From Publishers Weekly
In The Chalice and the Blade, Eisler described the evolution of Western society in terms of two competing forms of social organization: the "dominator" model, characterized by authoritarian relationships, war and male domination, and the "partnership" model, characterized by democratic, egalitarian social structures and gender equity. Now she brings her theory of cultural transformation to bear on education and the complex problem of how to prepare children for a "partnership" society, or, how to encourage them to become nonsexist, nonracist, "healthy, caring, competent, self-realized adults." Eisler has done her homework, demonstrating a sophisticated grasp of learning theory, child development, interdisciplinary curricula and the complex social contexts of education. Though many of her suggestions--such as teaching a multicultural curriculum that emphasizes examples of partnership and "asking questions that do not have yes or no 'right' answers but, instead, provoke thought"--are familiar, she synthesizes a variety of classroom techniques into a compelling framework for developing lessons that speak to the urgency of the environmental and social challenges facing us in the next century. Inviting readers to think outside conventional boxes of educational reform, this is an ambitious, imaginative and practical guide to a better educational future.
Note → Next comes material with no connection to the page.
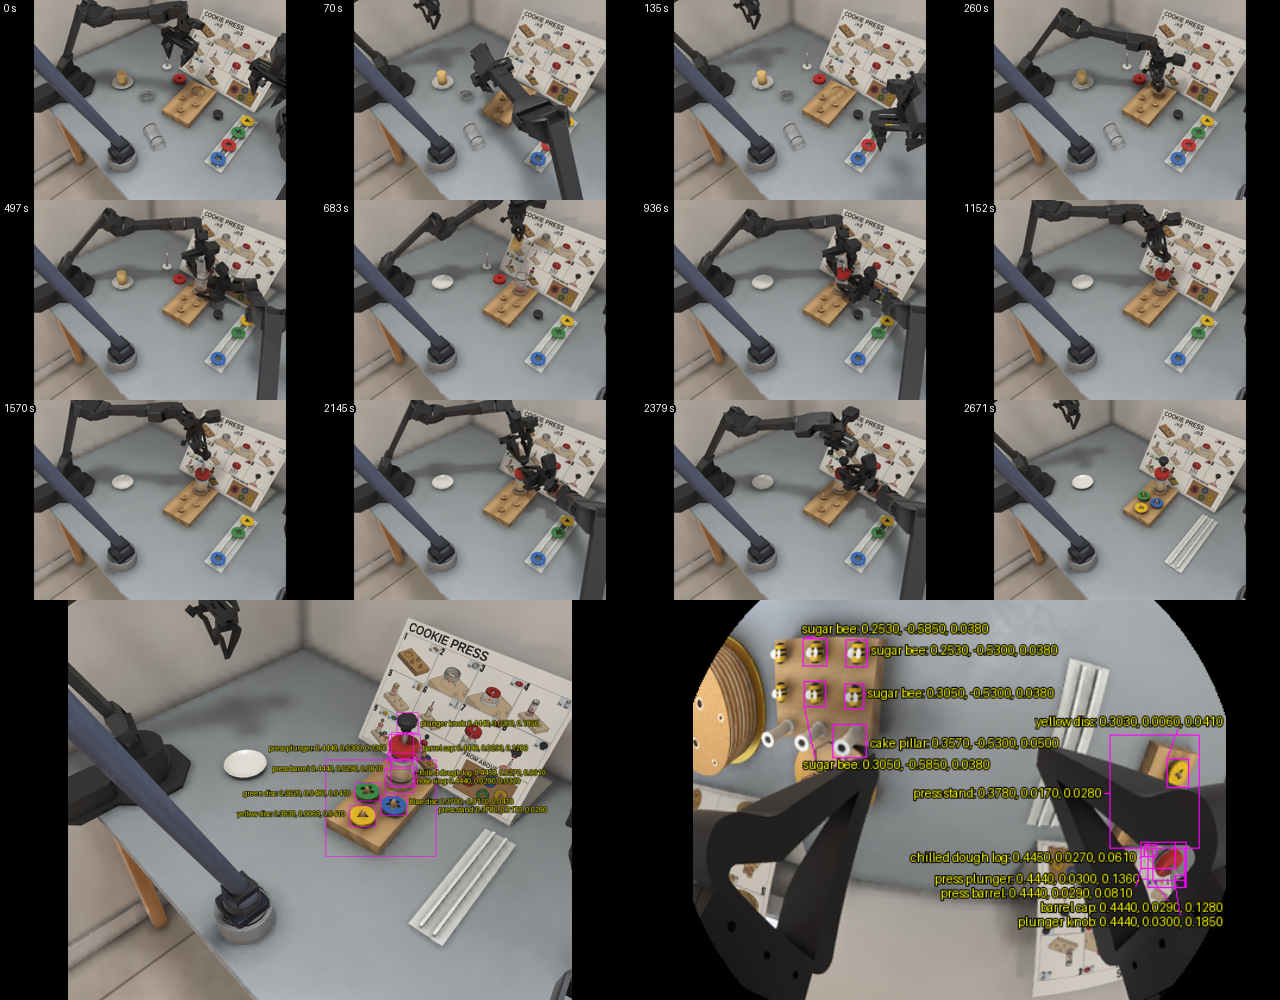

Copyright 2000 Reed Business Information, Inc.

From Library Journal
Eisler (The Chalice and the Blade, 1987) introduced the concept of the partnership model, a model of society that embodies equity, environmental protection, multiculturalism, and gender-fairness. Here, she applies the partnership model to modern education, giving readers a picture of how education might function in the 21st century. Eisler proposes an "expanded approach to educational reform that can help young people meet the unprecedented challenges of a world in which technology can either destroy us or free us to actualize our unique human capacities for creativity and caring." Timely, inspirational, and challenging, this book offers a balanced and useful approach to education and the development of humanity. Schoolteachers, educators, administrators, and parents will find the additional resources at the end of this book useful. Recommended for both public and academic libraries.